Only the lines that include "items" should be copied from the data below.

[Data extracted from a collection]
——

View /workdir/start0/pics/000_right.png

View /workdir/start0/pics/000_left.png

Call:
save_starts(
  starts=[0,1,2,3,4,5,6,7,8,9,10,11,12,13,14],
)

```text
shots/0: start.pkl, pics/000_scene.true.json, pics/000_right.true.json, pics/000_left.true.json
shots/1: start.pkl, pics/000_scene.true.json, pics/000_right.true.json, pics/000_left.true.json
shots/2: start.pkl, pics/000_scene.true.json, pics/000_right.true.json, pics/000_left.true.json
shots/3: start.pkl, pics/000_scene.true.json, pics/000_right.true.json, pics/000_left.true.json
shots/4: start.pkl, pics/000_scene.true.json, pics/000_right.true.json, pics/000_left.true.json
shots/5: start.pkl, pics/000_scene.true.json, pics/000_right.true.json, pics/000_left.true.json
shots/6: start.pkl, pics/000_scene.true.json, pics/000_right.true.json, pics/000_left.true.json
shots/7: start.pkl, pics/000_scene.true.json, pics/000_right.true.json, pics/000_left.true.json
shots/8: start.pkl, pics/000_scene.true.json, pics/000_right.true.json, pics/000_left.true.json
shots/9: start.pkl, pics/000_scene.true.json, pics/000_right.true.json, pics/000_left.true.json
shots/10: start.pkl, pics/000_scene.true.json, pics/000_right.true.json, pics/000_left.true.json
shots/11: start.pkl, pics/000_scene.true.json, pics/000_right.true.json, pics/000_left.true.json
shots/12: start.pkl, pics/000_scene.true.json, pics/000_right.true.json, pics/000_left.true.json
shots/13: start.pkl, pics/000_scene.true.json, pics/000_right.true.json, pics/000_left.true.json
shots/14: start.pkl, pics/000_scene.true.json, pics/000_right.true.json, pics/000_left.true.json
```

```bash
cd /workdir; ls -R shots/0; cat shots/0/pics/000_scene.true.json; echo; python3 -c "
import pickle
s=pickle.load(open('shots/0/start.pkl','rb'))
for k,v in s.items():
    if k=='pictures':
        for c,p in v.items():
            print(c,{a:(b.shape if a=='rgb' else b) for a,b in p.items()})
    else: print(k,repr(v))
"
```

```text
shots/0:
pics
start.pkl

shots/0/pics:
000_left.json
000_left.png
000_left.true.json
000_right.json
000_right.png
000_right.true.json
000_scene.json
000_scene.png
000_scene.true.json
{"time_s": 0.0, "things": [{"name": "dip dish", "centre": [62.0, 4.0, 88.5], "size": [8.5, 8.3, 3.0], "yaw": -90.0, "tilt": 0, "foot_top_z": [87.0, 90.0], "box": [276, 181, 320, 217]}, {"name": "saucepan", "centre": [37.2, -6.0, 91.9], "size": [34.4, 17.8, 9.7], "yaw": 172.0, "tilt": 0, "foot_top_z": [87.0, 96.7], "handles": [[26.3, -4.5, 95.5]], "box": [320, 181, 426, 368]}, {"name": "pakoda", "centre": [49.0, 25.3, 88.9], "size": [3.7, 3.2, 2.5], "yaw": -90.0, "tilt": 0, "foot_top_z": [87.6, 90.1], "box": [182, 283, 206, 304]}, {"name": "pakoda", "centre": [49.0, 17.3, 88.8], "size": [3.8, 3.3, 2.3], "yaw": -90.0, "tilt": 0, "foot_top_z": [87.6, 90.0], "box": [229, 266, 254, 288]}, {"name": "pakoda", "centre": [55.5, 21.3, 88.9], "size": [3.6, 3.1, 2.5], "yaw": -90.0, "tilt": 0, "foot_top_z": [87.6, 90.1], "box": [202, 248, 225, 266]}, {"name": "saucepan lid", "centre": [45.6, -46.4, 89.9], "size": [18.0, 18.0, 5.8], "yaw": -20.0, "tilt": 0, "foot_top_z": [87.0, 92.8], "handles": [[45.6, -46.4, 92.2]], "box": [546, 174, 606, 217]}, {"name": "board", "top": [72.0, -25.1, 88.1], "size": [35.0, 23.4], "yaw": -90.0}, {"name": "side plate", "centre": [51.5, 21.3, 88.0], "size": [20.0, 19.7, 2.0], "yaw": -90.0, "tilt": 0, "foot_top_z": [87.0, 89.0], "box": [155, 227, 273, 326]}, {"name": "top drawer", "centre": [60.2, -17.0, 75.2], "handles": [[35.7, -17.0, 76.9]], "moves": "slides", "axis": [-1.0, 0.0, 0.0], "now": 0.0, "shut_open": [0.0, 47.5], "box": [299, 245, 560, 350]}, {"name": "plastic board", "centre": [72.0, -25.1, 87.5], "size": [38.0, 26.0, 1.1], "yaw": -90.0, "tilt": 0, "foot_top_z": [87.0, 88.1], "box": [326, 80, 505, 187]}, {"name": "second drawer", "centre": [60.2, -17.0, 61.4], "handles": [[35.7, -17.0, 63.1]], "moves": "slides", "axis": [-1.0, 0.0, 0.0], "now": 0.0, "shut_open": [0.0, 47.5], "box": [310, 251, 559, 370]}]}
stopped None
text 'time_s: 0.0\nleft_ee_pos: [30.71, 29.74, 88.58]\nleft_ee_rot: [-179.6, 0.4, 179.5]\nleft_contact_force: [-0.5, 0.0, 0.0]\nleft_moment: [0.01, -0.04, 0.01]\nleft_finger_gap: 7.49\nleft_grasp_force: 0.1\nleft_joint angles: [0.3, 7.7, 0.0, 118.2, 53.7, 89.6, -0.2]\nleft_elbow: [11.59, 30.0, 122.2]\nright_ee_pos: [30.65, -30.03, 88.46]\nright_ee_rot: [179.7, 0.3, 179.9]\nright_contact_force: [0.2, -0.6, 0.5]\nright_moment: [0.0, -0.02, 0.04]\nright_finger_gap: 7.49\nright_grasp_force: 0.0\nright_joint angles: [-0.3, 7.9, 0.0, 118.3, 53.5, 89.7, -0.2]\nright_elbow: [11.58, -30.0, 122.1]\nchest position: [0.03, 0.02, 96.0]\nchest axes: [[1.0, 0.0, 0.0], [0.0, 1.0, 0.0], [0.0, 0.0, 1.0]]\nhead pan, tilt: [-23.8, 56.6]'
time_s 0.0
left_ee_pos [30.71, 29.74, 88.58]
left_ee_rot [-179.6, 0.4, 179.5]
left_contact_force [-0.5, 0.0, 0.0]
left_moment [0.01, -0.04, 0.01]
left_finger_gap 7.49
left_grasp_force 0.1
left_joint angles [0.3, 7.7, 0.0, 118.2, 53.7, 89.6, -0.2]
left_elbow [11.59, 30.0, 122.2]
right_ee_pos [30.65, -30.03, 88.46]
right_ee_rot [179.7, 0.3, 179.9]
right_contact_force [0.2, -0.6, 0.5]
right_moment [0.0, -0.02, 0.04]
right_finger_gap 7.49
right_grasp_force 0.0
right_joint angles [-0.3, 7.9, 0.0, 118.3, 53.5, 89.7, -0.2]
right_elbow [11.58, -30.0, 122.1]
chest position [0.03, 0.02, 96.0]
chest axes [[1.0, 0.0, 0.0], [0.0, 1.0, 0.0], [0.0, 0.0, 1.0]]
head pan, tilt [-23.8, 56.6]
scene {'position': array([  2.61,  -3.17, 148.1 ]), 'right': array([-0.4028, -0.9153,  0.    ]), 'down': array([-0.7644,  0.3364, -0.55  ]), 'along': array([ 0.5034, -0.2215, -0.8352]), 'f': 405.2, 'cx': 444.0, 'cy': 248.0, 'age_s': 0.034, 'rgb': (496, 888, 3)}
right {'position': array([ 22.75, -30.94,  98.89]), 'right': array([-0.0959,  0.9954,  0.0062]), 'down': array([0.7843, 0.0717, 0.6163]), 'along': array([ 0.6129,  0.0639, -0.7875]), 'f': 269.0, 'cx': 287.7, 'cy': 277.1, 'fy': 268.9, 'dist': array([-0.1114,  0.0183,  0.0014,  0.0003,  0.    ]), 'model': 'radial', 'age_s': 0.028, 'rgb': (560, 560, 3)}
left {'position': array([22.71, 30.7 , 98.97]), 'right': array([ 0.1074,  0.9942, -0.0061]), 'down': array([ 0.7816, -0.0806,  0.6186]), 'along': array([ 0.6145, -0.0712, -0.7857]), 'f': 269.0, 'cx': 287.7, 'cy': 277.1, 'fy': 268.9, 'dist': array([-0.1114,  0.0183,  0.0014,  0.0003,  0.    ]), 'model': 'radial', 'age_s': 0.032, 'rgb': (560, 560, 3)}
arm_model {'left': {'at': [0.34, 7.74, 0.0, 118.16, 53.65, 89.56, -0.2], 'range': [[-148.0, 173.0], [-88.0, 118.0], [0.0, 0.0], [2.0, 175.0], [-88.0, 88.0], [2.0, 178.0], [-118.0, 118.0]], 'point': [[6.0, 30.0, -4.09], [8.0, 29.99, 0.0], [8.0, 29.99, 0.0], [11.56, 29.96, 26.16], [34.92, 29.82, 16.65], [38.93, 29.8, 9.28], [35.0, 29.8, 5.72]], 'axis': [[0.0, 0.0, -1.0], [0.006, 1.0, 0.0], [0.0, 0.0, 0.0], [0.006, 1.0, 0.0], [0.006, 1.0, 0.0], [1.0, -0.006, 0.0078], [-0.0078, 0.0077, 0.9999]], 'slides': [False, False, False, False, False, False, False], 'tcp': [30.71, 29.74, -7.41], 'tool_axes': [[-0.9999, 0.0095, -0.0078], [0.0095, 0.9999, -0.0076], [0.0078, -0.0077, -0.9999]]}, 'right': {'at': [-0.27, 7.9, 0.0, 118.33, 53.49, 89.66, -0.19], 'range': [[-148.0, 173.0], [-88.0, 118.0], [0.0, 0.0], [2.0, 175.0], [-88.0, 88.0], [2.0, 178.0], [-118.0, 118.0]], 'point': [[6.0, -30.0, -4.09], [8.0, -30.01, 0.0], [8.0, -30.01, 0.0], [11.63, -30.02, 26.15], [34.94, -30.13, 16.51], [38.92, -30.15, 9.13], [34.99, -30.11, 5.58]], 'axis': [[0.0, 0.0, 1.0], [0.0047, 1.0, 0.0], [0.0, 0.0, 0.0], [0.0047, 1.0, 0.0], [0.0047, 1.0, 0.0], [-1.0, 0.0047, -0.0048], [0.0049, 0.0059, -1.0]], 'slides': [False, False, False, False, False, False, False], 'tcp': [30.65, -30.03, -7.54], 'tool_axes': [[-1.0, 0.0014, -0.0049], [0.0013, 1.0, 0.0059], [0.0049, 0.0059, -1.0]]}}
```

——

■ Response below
for k,v in s.items():
        for c,p in v.items():
            print(c,{a:(b.shape if a=='rgb' else b) for a,b in p.items()})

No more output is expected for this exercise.